Марья Матвеевна ему в этом решительно отказывала, боясь, чтобы ей за
это чего худого не сделали; но вострая Марфутка сбегала в баню и принесла
оттуда кирпич из-под припечки.
Учитель взял вещественное доказательство и понес его к аптекарю, с
которым они его долго рассматривали, нюхали, потом оба лизнули, облили
какою-то кислотою и оба разом сказали:
"Это кирпич".
"Это смело можно сказать, что кирпич".
"Да", - отвечал аптекарь.
"Его даже, кажется, можно и не посылать?"

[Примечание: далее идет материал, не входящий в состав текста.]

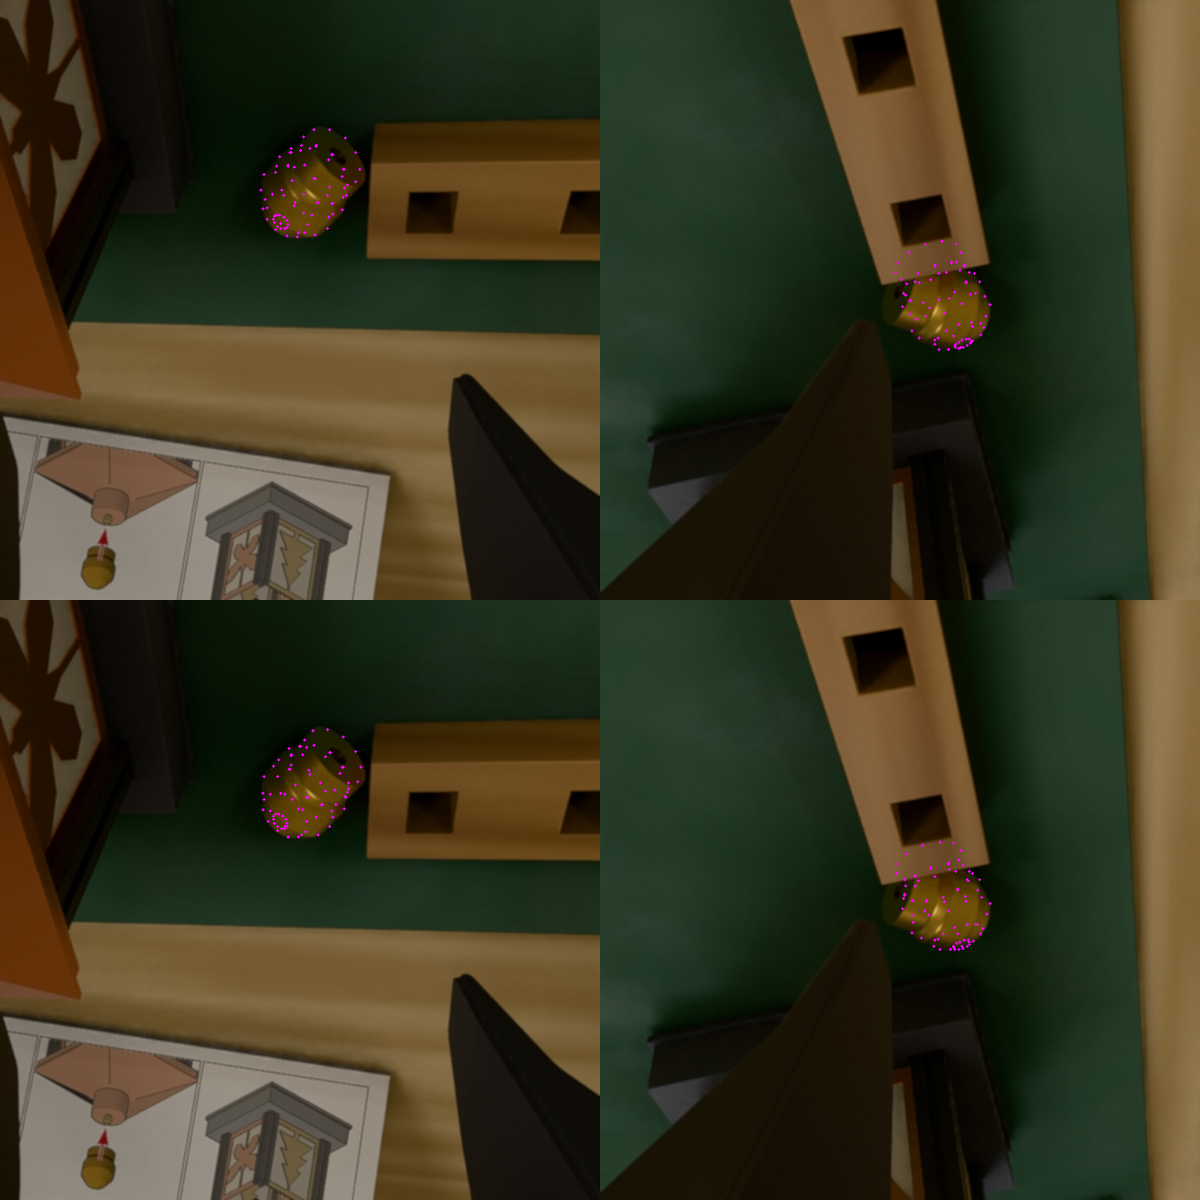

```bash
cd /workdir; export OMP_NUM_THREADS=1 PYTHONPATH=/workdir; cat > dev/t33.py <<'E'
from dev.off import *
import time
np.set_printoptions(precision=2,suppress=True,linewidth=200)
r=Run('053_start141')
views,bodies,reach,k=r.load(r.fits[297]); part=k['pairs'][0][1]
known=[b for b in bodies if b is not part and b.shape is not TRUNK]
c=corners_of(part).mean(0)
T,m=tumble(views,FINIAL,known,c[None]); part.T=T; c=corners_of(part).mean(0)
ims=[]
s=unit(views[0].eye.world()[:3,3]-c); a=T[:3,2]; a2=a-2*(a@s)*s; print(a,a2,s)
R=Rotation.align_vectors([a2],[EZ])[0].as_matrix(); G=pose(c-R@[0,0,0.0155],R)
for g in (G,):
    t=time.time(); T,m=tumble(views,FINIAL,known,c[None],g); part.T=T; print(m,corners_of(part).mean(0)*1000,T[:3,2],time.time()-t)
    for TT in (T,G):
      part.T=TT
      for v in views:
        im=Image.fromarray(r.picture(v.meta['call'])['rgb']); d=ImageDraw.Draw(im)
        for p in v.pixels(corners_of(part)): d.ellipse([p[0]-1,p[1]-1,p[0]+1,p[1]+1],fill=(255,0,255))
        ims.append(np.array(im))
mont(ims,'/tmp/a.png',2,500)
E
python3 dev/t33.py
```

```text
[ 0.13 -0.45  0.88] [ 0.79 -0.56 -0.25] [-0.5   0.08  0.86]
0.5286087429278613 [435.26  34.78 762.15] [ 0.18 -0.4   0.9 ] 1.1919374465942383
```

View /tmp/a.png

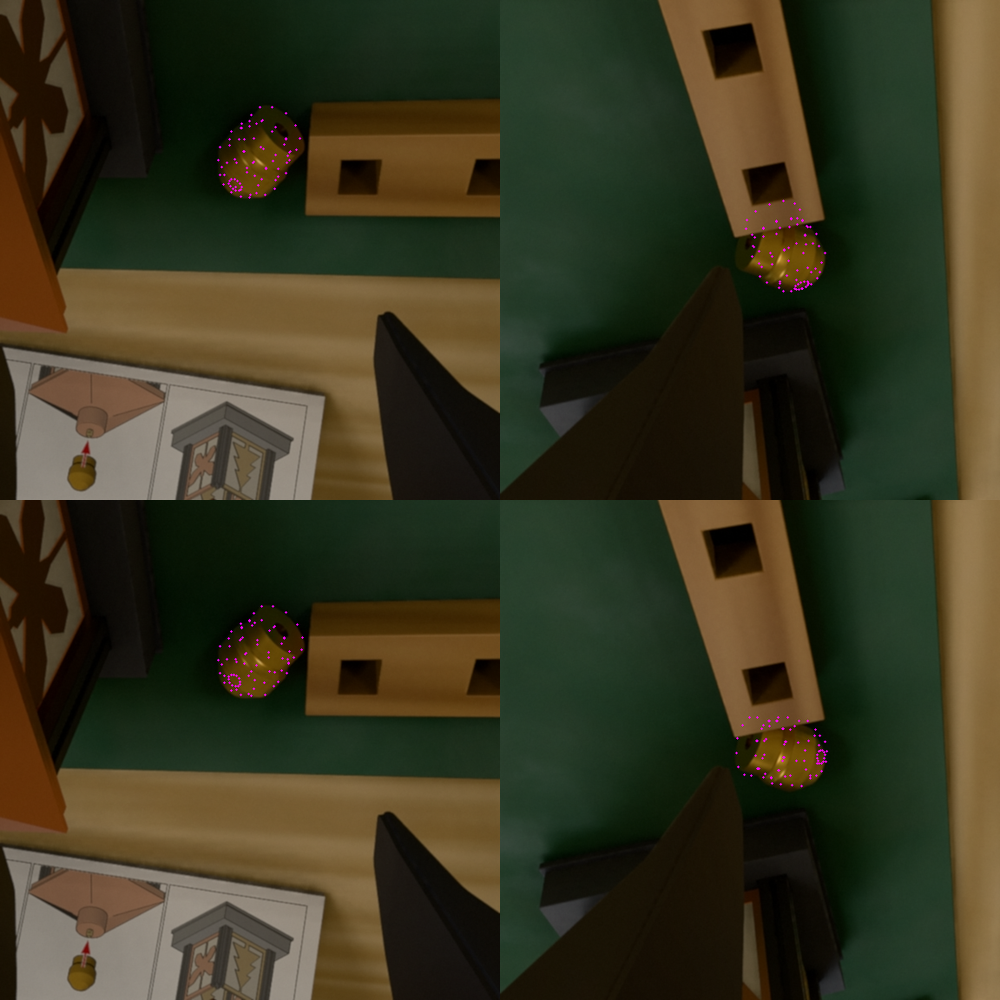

"Да, кажется, можно", - отвечал аптекарь.
Но люди верующие, которым нет дела ни до каких анализов, проводили свое
время гораздо лучше и извлекли из него более для себя интересного:
некоторые из них, отличавшиеся особенною чуткостью и терпением, сидели у
Сафронихи до тех пор, пока сами сподобились слышать сквозь дверь, как на
чердаке кто-то как будто вздыхает и тихо потопывает, точно душа, в аду
мучимая. Правда, что и среди них тоже находились дерзкие; так, кто-то и
здесь подал было голос в пользу осмотра чердака через слуховое окно, но
эта дерзость так всем и показалась дерзостию и сейчас же была единогласно
отвергнута. Притом же здесь принято было в расчет и то, что предлагаемый
осмотр был далеко не безопасен, так как из этого же самого слухового окна,
о котором шла речь, тоже недавно еще летели камни, и канонада эта могла
возобновиться. А потому тот, кто посягнул бы на эту обсервацию (*25),
легко мог подвергнуться немалой неприятности.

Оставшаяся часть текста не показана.